Et si George Orwell avait vu juste ? C’est en substance le constat qui peut être dressé après avoir consulté le dernier rapport de Facebook sur les demandes gouvernementales qui lui sont adressées. Ces six derniers mois, selon les chiffres communiqués par la firme de Mark Zuckerberg, ces demandes ont augmenté de 28 %.

Dans la troisième édition de son rapport, portant sur le premier semestre 2014, Facebook indique avoir reçu 34 949 demandes des autorités gouvernementales. Et ces demandes ont concernés 49 479 comptes d’utilisateurs, ce qui représente également une augmentation de 28% par rapport aux précédentes données datant du second semestre 2013. Les Etats sollicitent Facebook dans le cadre d’enquêtes portant sur des délits avérés, selon les législations nationales en vigueur. Mais la compagnie se réserve le droit de communiquer ou non les informations concernant les profils incriminés. Et en la matière, Facebook n’a répondu par l’affirmative que dans 34% des cas, si l’on se fie aux données fournies.

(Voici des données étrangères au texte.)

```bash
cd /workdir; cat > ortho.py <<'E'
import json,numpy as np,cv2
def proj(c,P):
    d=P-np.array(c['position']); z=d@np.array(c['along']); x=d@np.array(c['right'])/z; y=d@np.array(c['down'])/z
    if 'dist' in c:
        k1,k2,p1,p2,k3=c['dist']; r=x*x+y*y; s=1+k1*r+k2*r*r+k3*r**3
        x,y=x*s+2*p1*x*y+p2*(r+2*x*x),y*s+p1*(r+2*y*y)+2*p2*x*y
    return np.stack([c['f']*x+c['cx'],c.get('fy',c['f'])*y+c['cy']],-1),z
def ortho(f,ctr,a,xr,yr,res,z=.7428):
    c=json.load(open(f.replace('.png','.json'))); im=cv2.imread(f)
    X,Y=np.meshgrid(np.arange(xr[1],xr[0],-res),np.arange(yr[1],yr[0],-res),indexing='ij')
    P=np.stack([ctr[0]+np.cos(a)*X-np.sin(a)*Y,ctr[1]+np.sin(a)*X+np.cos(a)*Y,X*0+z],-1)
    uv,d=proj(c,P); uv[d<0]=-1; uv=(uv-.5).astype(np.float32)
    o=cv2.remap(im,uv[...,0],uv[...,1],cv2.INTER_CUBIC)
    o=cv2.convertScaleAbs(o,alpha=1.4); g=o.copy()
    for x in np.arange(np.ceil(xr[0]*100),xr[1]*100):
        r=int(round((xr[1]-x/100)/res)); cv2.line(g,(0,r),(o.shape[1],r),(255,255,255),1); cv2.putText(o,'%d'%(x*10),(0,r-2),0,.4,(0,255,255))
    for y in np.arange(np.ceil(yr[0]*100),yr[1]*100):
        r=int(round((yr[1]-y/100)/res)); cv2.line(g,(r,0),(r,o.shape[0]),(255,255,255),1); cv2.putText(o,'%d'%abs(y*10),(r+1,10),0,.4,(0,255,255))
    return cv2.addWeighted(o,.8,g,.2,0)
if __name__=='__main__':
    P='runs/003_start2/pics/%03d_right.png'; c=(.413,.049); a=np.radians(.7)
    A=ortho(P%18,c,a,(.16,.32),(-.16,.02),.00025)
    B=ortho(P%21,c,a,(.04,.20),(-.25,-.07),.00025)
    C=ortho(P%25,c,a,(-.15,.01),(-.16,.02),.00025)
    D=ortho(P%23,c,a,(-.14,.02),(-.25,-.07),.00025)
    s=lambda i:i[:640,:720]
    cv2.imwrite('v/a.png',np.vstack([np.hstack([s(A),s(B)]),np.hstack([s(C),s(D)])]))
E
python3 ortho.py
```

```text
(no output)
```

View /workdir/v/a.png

Les Etats-Unis en tête de ce palmarès informel

Sans surprise, les Etats-Unis dominent largement ce classement. Avec plus de 15 000 demandes, soit plus de 44% du total de ces dernières, les diverses agences de Washington ont le plus sollicité Facebook. De plus la compagnie a communiqué les données souhaitées dans plus de 80% des cas (Patriot act et autres dispositions ?). A l’inverse, le réseau social n’a fourni à la France, à la 4ième place du classement, que 30% des 2 249 données demandées.

Deux pays européens se distinguent particulièrement : l’Italie et l’Allemagne. En effet, entre le second semestre de 2013 et le premier de 2014, les demandes émanant de Rome et de Berlin ont augmenté de plus de 50 et 60 %. Malheureusement, la nature exacte de ces dernières n’est pas précisée par Facebook. Dans le contexte actuel, la lutte contre le terrorisme et le prosélytisme fondamentaliste peut être avancé.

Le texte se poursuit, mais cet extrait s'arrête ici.